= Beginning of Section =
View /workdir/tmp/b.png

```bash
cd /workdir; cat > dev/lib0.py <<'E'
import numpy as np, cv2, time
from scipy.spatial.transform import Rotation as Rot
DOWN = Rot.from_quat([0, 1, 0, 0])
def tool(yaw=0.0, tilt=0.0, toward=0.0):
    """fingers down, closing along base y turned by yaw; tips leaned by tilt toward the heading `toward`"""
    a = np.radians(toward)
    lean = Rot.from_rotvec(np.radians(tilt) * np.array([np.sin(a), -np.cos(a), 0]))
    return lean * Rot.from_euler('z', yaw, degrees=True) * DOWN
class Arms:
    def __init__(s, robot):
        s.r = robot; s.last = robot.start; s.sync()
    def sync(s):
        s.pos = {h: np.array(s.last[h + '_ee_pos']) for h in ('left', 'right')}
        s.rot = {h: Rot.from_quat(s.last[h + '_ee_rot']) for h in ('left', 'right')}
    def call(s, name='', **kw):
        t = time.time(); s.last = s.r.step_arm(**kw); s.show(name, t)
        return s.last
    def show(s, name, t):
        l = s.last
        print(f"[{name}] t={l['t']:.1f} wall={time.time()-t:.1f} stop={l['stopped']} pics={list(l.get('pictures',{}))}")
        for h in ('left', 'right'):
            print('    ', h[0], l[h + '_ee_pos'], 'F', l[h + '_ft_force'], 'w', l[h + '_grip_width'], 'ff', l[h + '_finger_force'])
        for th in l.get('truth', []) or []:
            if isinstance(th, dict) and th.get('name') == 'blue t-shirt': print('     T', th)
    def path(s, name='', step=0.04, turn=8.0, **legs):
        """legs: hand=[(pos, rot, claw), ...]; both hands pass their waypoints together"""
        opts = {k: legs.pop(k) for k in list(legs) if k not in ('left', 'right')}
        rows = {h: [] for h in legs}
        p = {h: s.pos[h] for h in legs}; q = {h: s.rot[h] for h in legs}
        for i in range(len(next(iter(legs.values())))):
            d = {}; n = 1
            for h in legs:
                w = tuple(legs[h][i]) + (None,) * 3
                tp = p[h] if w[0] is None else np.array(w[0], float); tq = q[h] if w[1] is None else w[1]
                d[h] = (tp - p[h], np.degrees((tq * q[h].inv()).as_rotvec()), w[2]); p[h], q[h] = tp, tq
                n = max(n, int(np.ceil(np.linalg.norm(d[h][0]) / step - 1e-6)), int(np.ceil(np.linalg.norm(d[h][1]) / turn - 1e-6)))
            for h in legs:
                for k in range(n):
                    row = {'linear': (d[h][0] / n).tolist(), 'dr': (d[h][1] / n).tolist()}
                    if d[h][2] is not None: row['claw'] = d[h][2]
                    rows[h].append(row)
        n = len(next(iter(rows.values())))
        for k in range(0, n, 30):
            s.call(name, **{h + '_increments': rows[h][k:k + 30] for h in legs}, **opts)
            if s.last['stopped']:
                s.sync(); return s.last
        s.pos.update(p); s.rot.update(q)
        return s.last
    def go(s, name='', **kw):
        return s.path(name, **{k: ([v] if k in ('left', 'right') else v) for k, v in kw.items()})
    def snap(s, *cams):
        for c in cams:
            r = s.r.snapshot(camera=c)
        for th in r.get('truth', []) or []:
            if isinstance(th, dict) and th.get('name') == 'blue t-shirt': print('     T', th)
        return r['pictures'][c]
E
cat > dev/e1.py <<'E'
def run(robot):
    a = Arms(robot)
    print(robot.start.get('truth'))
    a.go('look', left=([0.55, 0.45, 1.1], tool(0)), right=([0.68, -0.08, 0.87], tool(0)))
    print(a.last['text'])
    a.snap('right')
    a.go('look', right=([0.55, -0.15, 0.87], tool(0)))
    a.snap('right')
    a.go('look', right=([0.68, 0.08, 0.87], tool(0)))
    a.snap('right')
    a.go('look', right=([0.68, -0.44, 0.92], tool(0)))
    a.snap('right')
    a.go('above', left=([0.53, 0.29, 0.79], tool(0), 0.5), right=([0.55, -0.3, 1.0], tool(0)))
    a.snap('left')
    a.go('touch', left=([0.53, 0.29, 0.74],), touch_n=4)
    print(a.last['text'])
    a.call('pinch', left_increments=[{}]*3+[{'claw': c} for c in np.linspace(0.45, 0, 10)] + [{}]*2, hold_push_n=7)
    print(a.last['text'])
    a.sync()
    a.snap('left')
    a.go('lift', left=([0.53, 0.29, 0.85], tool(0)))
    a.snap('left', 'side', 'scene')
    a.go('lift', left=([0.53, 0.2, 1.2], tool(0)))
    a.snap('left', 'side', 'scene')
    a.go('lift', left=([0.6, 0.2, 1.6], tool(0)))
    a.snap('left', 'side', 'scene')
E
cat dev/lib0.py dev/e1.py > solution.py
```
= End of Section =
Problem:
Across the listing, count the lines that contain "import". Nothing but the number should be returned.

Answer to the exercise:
2